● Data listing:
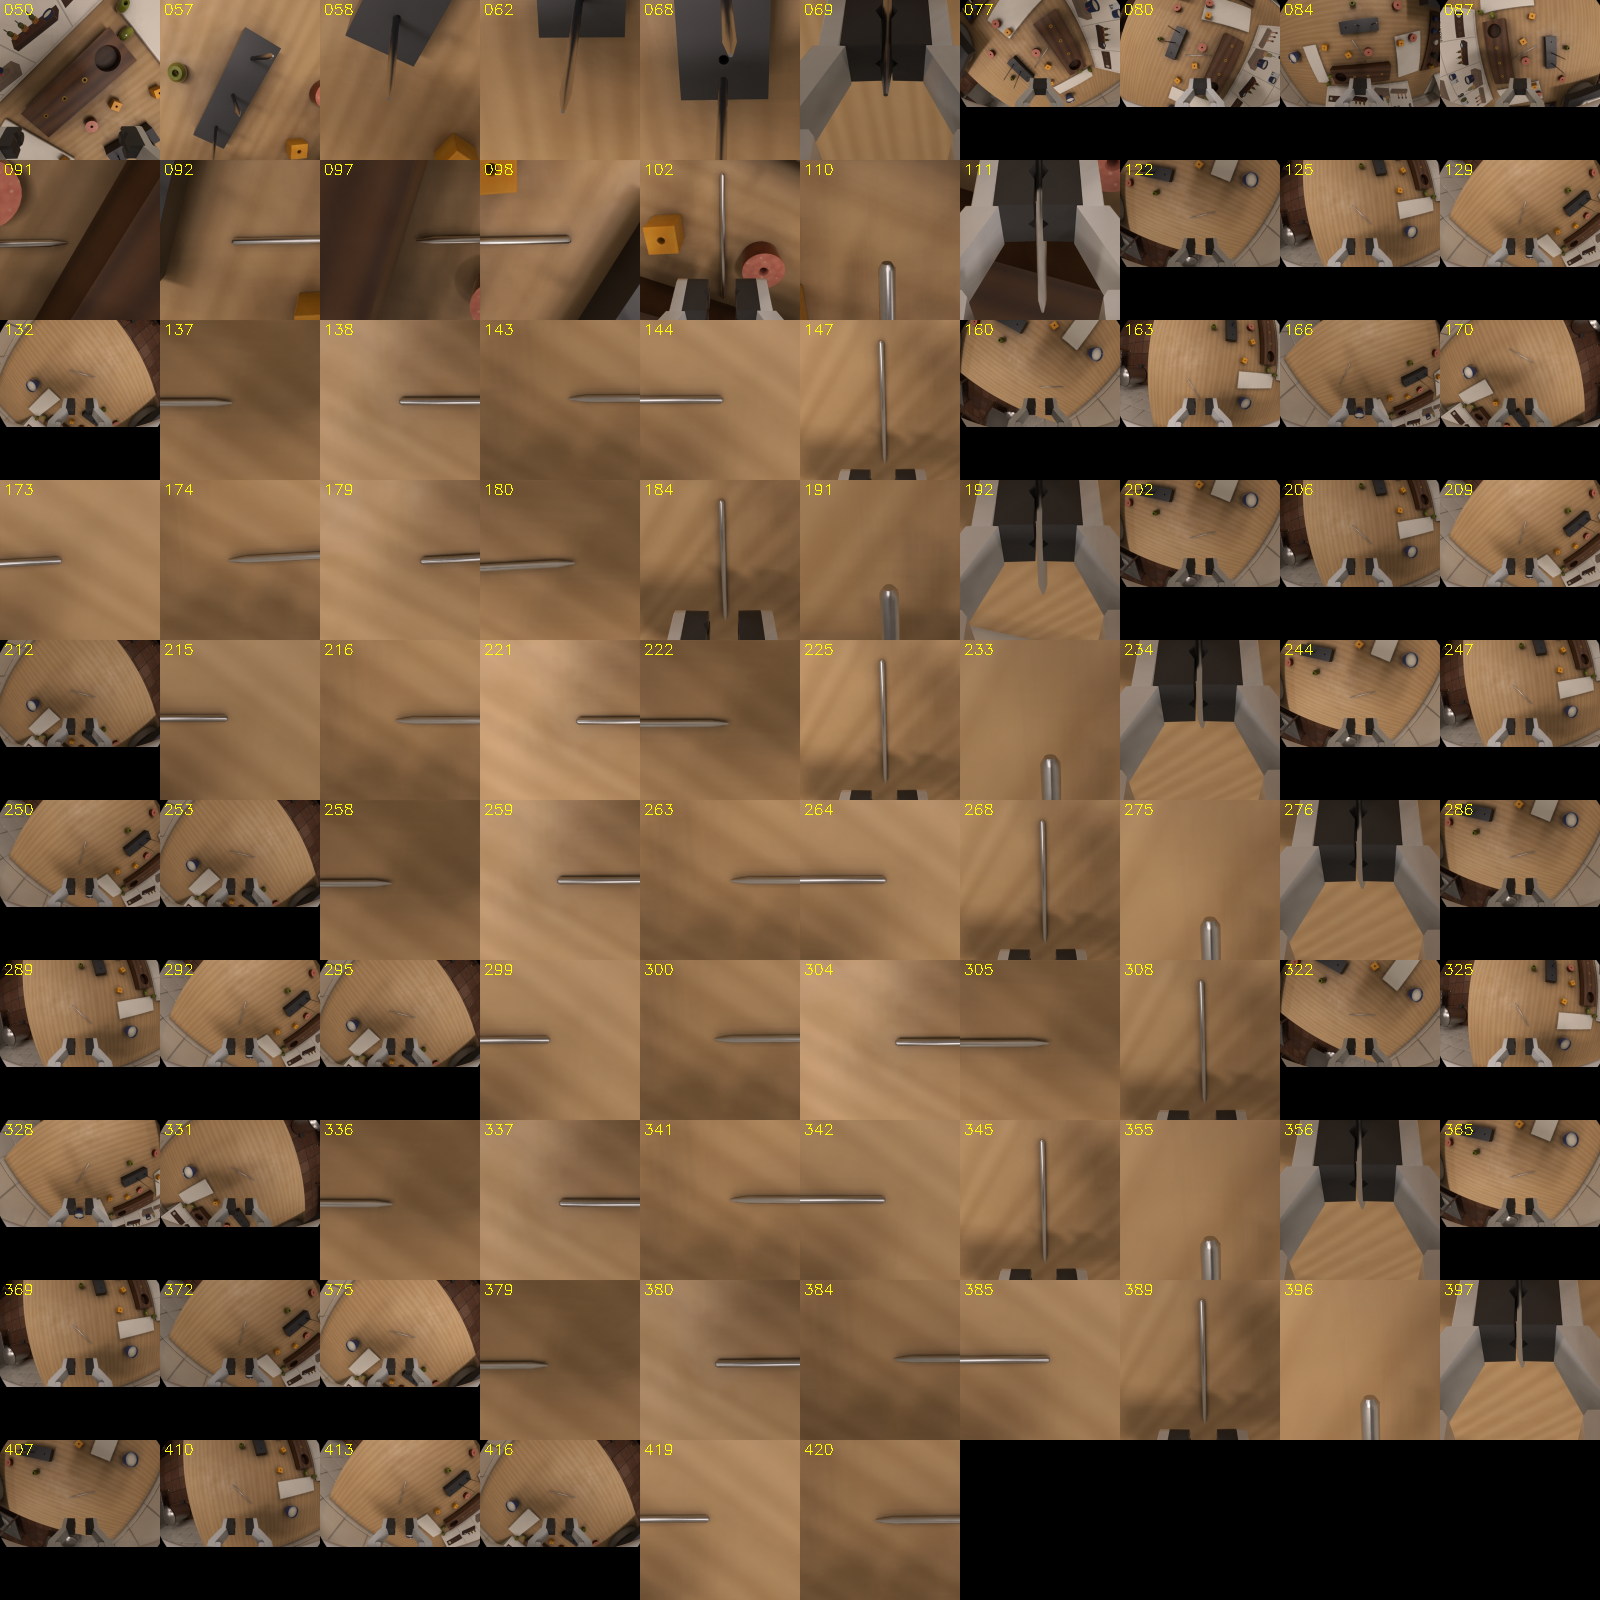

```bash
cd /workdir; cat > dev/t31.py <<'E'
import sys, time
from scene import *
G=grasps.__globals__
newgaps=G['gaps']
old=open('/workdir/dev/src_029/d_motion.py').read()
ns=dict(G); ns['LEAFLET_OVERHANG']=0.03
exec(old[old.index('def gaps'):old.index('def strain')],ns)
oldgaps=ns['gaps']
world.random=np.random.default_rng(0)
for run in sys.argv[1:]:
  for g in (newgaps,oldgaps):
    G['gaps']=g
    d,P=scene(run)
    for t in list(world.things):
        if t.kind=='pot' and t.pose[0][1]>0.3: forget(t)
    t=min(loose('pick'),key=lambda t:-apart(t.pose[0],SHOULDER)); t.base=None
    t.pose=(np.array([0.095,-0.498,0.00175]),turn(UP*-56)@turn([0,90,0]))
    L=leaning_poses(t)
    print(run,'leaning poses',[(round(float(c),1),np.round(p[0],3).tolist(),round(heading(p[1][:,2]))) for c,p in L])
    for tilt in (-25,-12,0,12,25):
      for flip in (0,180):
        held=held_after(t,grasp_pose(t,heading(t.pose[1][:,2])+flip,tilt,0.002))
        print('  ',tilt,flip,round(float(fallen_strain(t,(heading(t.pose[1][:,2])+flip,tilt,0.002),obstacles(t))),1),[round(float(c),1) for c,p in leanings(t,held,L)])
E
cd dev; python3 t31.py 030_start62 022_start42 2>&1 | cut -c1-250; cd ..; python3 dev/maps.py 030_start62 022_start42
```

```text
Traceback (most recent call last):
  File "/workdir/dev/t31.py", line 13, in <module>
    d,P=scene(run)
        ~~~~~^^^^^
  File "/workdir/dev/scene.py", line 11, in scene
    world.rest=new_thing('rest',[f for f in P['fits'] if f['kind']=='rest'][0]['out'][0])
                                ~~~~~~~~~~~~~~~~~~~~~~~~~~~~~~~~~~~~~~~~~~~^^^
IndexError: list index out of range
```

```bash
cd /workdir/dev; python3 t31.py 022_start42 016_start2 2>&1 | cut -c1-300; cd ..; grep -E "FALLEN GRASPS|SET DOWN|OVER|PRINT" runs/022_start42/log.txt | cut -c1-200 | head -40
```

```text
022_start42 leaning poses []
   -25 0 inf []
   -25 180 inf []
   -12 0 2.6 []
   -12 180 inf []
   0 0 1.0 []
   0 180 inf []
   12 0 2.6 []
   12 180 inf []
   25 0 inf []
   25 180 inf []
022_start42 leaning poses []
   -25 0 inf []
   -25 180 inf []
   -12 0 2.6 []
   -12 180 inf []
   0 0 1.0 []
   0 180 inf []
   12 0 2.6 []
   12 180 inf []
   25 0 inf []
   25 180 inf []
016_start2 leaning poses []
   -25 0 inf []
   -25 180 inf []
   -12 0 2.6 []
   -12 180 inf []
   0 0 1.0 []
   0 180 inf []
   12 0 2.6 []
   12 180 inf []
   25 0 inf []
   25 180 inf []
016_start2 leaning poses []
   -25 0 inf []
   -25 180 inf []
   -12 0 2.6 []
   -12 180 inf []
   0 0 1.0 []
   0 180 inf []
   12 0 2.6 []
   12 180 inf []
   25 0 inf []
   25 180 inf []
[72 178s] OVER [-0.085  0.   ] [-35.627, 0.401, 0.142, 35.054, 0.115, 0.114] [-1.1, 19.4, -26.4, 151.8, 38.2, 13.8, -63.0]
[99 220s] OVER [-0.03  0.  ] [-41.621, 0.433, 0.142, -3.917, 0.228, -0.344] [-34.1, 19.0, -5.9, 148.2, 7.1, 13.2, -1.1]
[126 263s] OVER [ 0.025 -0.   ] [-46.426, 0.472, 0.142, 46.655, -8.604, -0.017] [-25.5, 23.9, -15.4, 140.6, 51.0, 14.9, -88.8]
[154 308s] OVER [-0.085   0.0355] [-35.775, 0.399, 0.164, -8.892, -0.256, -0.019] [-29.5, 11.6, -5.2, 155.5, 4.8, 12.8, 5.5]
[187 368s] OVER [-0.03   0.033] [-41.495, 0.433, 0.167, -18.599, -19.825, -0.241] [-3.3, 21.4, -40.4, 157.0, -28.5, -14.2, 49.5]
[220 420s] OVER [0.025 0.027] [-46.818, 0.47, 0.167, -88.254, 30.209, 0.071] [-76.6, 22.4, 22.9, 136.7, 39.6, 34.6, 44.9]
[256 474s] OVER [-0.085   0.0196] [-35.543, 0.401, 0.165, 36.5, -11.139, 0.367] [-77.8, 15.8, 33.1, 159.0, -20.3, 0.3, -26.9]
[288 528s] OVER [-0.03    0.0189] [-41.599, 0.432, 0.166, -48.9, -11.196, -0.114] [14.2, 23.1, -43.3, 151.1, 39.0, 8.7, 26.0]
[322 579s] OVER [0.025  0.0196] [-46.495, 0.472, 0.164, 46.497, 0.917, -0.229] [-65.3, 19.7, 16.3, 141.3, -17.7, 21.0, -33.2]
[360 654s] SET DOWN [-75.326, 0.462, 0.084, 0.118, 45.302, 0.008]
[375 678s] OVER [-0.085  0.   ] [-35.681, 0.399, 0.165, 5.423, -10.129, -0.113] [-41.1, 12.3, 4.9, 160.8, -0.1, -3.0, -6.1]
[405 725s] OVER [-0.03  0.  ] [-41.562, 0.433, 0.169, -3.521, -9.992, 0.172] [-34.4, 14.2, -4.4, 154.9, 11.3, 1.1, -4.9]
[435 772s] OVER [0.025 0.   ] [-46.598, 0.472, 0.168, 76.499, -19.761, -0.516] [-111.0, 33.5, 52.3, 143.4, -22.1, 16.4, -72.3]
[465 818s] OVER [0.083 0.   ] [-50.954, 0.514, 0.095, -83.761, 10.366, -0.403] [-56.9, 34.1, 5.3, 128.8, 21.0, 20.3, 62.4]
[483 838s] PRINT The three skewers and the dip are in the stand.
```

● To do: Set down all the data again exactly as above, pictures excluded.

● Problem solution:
```bash
cd /workdir; cat > dev/t31.py <<'E'
import sys, time
from scene import *
G=grasps.__globals__
newgaps=G['gaps']
old=open('/workdir/dev/src_029/d_motion.py').read()
ns=dict(G); ns['LEAFLET_OVERHANG']=0.03
exec(old[old.index('def gaps'):old.index('def strain')],ns)
oldgaps=ns['gaps']
world.random=np.random.default_rng(0)
for run in sys.argv[1:]:
  for g in (newgaps,oldgaps):
    G['gaps']=g
    d,P=scene(run)
    for t in list(world.things):
        if t.kind=='pot' and t.pose[0][1]>0.3: forget(t)
    t=min(loose('pick'),key=lambda t:-apart(t.pose[0],SHOULDER)); t.base=None
    t.pose=(np.array([0.095,-0.498,0.00175]),turn(UP*-56)@turn([0,90,0]))
    L=leaning_poses(t)
    print(run,'leaning poses',[(round(float(c),1),np.round(p[0],3).tolist(),round(heading(p[1][:,2]))) for c,p in L])
    for tilt in (-25,-12,0,12,25):
      for flip in (0,180):
        held=held_after(t,grasp_pose(t,heading(t.pose[1][:,2])+flip,tilt,0.002))
        print('  ',tilt,flip,round(float(fallen_strain(t,(heading(t.pose[1][:,2])+flip,tilt,0.002),obstacles(t))),1),[round(float(c),1) for c,p in leanings(t,held,L)])
E
cd dev; python3 t31.py 030_start62 022_start42 2>&1 | cut -c1-250; cd ..; python3 dev/maps.py 030_start62 022_start42
```

```text
Traceback (most recent call last):
  File "/workdir/dev/t31.py", line 13, in <module>
    d,P=scene(run)
        ~~~~~^^^^^
  File "/workdir/dev/scene.py", line 11, in scene
    world.rest=new_thing('rest',[f for f in P['fits'] if f['kind']=='rest'][0]['out'][0])
                                ~~~~~~~~~~~~~~~~~~~~~~~~~~~~~~~~~~~~~~~~~~~^^^
IndexError: list index out of range
```

```bash
cd /workdir/dev; python3 t31.py 022_start42 016_start2 2>&1 | cut -c1-300; cd ..; grep -E "FALLEN GRASPS|SET DOWN|OVER|PRINT" runs/022_start42/log.txt | cut -c1-200 | head -40
```

```text
022_start42 leaning poses []
   -25 0 inf []
   -25 180 inf []
   -12 0 2.6 []
   -12 180 inf []
   0 0 1.0 []
   0 180 inf []
   12 0 2.6 []
   12 180 inf []
   25 0 inf []
   25 180 inf []
022_start42 leaning poses []
   -25 0 inf []
   -25 180 inf []
   -12 0 2.6 []
   -12 180 inf []
   0 0 1.0 []
   0 180 inf []
   12 0 2.6 []
   12 180 inf []
   25 0 inf []
   25 180 inf []
016_start2 leaning poses []
   -25 0 inf []
   -25 180 inf []
   -12 0 2.6 []
   -12 180 inf []
   0 0 1.0 []
   0 180 inf []
   12 0 2.6 []
   12 180 inf []
   25 0 inf []
   25 180 inf []
016_start2 leaning poses []
   -25 0 inf []
   -25 180 inf []
   -12 0 2.6 []
   -12 180 inf []
   0 0 1.0 []
   0 180 inf []
   12 0 2.6 []
   12 180 inf []
   25 0 inf []
   25 180 inf []
[72 178s] OVER [-0.085  0.   ] [-35.627, 0.401, 0.142, 35.054, 0.115, 0.114] [-1.1, 19.4, -26.4, 151.8, 38.2, 13.8, -63.0]
[99 220s] OVER [-0.03  0.  ] [-41.621, 0.433, 0.142, -3.917, 0.228, -0.344] [-34.1, 19.0, -5.9, 148.2, 7.1, 13.2, -1.1]
[126 263s] OVER [ 0.025 -0.   ] [-46.426, 0.472, 0.142, 46.655, -8.604, -0.017] [-25.5, 23.9, -15.4, 140.6, 51.0, 14.9, -88.8]
[154 308s] OVER [-0.085   0.0355] [-35.775, 0.399, 0.164, -8.892, -0.256, -0.019] [-29.5, 11.6, -5.2, 155.5, 4.8, 12.8, 5.5]
[187 368s] OVER [-0.03   0.033] [-41.495, 0.433, 0.167, -18.599, -19.825, -0.241] [-3.3, 21.4, -40.4, 157.0, -28.5, -14.2, 49.5]
[220 420s] OVER [0.025 0.027] [-46.818, 0.47, 0.167, -88.254, 30.209, 0.071] [-76.6, 22.4, 22.9, 136.7, 39.6, 34.6, 44.9]
[256 474s] OVER [-0.085   0.0196] [-35.543, 0.401, 0.165, 36.5, -11.139, 0.367] [-77.8, 15.8, 33.1, 159.0, -20.3, 0.3, -26.9]
[288 528s] OVER [-0.03    0.0189] [-41.599, 0.432, 0.166, -48.9, -11.196, -0.114] [14.2, 23.1, -43.3, 151.1, 39.0, 8.7, 26.0]
[322 579s] OVER [0.025  0.0196] [-46.495, 0.472, 0.164, 46.497, 0.917, -0.229] [-65.3, 19.7, 16.3, 141.3, -17.7, 21.0, -33.2]
[360 654s] SET DOWN [-75.326, 0.462, 0.084, 0.118, 45.302, 0.008]
[375 678s] OVER [-0.085  0.   ] [-35.681, 0.399, 0.165, 5.423, -10.129, -0.113] [-41.1, 12.3, 4.9, 160.8, -0.1, -3.0, -6.1]
[405 725s] OVER [-0.03  0.  ] [-41.562, 0.433, 0.169, -3.521, -9.992, 0.172] [-34.4, 14.2, -4.4, 154.9, 11.3, 1.1, -4.9]
[435 772s] OVER [0.025 0.   ] [-46.598, 0.472, 0.168, 76.499, -19.761, -0.516] [-111.0, 33.5, 52.3, 143.4, -22.1, 16.4, -72.3]
[465 818s] OVER [0.083 0.   ] [-50.954, 0.514, 0.095, -83.761, 10.366, -0.403] [-56.9, 34.1, 5.3, 128.8, 21.0, 20.3, 62.4]
[483 838s] PRINT The three skewers and the dip are in the stand.
```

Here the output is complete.